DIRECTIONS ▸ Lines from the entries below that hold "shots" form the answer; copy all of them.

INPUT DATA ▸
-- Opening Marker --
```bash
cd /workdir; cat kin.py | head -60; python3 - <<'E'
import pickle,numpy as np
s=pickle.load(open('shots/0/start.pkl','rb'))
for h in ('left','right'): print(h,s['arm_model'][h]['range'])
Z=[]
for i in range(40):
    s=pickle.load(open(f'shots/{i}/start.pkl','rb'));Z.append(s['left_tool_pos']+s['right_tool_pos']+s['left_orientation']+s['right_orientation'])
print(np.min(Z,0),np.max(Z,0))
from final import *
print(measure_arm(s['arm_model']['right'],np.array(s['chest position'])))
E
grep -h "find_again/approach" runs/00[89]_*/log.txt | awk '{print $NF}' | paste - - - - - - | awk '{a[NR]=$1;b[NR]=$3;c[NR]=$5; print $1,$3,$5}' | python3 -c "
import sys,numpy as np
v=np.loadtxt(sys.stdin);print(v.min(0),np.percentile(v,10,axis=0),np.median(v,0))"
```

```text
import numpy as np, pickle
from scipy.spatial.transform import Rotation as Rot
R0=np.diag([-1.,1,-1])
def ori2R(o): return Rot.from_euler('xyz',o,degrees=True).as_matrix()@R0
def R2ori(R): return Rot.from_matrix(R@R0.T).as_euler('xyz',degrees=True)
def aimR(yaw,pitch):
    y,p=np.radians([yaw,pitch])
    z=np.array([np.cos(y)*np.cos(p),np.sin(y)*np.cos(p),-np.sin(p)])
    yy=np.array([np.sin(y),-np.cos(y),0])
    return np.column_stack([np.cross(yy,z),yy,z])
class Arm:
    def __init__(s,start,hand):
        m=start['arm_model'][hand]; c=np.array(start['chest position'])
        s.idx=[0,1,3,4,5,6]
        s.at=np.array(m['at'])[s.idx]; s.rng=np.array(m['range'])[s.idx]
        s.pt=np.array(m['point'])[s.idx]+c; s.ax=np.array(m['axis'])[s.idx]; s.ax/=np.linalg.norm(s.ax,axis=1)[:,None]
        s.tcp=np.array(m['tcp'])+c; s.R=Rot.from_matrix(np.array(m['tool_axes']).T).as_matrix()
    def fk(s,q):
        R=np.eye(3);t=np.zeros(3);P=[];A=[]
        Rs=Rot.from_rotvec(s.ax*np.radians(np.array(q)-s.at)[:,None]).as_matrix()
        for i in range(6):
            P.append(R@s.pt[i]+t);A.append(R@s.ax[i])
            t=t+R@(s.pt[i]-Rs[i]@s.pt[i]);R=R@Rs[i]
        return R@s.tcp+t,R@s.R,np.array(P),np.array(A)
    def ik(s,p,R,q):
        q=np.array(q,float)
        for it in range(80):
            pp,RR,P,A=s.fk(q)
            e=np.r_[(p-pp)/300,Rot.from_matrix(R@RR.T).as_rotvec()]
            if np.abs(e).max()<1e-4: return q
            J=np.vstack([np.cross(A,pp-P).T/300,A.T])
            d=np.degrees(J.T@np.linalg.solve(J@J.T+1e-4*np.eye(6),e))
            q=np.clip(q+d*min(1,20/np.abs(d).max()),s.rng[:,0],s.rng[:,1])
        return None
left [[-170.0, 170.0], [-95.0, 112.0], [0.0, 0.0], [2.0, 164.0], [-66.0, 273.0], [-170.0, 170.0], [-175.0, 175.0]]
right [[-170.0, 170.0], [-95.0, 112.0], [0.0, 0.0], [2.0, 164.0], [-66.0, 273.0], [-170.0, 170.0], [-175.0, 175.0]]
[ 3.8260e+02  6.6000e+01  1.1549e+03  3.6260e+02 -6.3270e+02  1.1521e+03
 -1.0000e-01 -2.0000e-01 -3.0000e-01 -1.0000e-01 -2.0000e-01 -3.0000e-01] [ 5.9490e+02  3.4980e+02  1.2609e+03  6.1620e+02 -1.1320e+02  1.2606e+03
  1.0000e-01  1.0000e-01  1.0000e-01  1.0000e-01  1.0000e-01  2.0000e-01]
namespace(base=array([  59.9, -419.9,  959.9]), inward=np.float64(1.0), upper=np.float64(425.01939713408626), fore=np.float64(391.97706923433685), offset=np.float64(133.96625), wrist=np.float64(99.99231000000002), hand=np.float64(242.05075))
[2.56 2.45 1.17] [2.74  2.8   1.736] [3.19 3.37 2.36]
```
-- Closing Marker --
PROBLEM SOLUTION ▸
s=pickle.load(open('shots/0/start.pkl','rb'))
    s=pickle.load(open(f'shots/{i}/start.pkl','rb'));Z.append(s['left_tool_pos']+s['right_tool_pos']+s['left_orientation']+s['right_orientation'])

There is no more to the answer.